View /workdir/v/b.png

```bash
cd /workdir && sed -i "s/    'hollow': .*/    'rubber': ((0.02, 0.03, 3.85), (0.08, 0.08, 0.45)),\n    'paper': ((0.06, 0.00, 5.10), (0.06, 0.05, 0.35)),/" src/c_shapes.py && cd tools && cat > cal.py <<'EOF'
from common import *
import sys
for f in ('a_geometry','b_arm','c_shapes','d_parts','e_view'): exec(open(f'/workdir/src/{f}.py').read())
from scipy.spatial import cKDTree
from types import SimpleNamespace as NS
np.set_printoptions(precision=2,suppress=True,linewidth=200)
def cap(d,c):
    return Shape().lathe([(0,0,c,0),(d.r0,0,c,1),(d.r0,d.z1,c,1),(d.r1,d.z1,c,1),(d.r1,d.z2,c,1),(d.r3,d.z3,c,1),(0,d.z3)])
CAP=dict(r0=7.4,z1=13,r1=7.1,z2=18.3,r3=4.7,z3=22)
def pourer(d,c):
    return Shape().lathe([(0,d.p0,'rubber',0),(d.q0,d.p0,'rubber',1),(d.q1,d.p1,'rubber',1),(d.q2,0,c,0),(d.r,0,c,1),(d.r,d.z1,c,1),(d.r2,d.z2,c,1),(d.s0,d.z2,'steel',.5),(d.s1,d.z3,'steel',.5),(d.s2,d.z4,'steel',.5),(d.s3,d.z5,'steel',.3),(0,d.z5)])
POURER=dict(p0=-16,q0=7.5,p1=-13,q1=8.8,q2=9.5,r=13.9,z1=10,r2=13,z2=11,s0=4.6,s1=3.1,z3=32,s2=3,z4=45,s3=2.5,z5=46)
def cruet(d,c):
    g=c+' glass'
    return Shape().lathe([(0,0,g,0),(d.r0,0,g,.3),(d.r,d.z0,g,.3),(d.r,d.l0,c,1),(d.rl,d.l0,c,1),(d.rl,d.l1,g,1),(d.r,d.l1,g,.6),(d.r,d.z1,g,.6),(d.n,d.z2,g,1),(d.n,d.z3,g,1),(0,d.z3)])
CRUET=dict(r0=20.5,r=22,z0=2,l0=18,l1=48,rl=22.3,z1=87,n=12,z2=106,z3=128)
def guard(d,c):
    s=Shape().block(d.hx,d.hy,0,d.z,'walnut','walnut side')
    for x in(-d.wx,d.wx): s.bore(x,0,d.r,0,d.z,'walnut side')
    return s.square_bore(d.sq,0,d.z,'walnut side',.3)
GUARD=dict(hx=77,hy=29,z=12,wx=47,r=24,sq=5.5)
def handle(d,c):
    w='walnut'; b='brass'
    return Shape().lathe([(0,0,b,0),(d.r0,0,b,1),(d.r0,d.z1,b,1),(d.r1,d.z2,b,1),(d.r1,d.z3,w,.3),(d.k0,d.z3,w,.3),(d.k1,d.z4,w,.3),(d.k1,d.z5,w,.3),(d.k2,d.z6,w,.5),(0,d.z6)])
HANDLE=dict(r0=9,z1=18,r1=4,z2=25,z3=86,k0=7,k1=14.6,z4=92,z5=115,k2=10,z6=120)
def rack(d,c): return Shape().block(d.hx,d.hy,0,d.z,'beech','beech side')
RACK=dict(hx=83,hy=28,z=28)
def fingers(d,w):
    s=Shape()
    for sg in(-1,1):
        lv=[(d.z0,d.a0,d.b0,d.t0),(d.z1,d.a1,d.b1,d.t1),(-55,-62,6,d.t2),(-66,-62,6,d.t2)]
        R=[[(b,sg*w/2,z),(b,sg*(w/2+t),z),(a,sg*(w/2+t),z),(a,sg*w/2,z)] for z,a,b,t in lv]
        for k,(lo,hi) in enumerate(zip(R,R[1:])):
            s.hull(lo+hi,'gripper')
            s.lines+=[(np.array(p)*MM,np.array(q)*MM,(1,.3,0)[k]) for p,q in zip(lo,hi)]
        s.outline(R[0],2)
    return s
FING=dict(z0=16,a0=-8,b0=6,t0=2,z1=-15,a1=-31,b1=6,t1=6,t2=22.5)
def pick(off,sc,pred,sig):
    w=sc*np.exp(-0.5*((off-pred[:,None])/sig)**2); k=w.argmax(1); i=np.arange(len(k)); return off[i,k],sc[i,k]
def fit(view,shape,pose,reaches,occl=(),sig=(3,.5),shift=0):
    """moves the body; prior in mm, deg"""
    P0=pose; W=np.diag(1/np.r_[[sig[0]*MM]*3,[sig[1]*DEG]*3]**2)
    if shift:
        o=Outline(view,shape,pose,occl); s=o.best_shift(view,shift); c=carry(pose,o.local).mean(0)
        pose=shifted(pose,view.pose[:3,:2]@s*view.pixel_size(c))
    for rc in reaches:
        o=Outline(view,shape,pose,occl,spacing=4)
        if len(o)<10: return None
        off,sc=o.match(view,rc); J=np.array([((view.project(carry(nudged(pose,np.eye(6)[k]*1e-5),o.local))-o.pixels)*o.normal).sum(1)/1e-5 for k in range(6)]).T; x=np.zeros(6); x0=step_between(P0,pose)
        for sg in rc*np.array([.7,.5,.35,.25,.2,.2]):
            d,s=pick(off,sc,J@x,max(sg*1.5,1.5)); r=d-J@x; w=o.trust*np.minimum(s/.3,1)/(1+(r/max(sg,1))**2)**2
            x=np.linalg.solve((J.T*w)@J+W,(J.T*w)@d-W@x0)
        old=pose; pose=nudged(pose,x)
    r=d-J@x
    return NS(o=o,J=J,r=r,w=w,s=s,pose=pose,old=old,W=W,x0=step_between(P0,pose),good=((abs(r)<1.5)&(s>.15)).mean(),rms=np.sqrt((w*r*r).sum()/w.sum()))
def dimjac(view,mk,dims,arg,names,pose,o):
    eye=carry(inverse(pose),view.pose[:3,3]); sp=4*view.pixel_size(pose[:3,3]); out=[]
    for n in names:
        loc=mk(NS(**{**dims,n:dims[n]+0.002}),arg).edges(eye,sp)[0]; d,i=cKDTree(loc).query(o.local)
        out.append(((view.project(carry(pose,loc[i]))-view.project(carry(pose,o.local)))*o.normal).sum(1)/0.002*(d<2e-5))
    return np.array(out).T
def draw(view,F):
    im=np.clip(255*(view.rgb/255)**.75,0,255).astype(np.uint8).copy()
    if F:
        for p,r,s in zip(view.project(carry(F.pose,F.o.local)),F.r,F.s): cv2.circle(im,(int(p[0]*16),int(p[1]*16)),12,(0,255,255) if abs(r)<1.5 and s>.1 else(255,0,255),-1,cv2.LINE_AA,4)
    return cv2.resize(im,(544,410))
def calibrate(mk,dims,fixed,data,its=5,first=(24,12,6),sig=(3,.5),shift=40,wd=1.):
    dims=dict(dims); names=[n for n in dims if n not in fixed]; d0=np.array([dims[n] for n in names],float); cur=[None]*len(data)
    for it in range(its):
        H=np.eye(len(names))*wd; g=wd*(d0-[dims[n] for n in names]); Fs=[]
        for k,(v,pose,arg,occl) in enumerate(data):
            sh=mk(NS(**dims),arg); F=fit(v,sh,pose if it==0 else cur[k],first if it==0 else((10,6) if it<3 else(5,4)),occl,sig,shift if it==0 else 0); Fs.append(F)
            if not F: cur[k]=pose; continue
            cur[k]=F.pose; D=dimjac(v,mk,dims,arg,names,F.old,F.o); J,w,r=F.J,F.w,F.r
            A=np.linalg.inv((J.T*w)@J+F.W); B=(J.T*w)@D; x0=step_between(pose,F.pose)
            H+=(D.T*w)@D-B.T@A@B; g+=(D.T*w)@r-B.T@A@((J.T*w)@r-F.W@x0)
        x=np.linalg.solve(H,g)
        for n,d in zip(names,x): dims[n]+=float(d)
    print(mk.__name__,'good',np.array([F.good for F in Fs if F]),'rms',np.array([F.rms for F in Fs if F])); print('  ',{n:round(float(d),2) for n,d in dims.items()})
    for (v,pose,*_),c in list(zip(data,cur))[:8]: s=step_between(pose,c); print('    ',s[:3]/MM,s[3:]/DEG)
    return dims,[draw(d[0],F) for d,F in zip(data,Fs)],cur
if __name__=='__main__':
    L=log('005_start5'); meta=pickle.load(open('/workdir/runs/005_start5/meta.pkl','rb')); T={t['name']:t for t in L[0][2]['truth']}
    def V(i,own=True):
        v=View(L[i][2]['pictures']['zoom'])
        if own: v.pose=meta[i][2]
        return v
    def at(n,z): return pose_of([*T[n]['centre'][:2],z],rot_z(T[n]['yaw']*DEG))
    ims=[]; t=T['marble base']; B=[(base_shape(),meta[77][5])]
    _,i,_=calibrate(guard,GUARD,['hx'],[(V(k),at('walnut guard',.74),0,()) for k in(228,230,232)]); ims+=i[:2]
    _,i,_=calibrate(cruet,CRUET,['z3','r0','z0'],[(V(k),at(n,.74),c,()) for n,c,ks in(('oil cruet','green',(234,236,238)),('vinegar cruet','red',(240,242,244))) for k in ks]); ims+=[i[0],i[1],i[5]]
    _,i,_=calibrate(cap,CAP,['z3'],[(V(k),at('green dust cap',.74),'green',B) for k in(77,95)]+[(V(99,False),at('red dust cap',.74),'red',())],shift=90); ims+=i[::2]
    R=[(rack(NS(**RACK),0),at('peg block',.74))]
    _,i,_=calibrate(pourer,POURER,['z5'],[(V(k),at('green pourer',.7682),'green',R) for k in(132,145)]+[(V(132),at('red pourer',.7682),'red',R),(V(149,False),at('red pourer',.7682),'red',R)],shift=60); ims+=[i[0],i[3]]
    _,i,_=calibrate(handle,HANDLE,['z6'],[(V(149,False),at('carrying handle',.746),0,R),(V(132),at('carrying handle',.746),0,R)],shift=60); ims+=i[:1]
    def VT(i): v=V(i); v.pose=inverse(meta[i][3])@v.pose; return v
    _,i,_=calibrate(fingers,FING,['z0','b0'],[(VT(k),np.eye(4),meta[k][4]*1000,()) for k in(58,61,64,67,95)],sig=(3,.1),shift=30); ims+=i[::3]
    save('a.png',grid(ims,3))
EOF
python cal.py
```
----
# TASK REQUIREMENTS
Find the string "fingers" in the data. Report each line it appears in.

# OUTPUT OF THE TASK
def fingers(d,w):
    _,i,_=calibrate(fingers,FING,['z0','b0'],[(VT(k),np.eye(4),meta[k][4]*1000,()) for k in(58,61,64,67,95)],sig=(3,.1),shift=30); ims+=i[::3]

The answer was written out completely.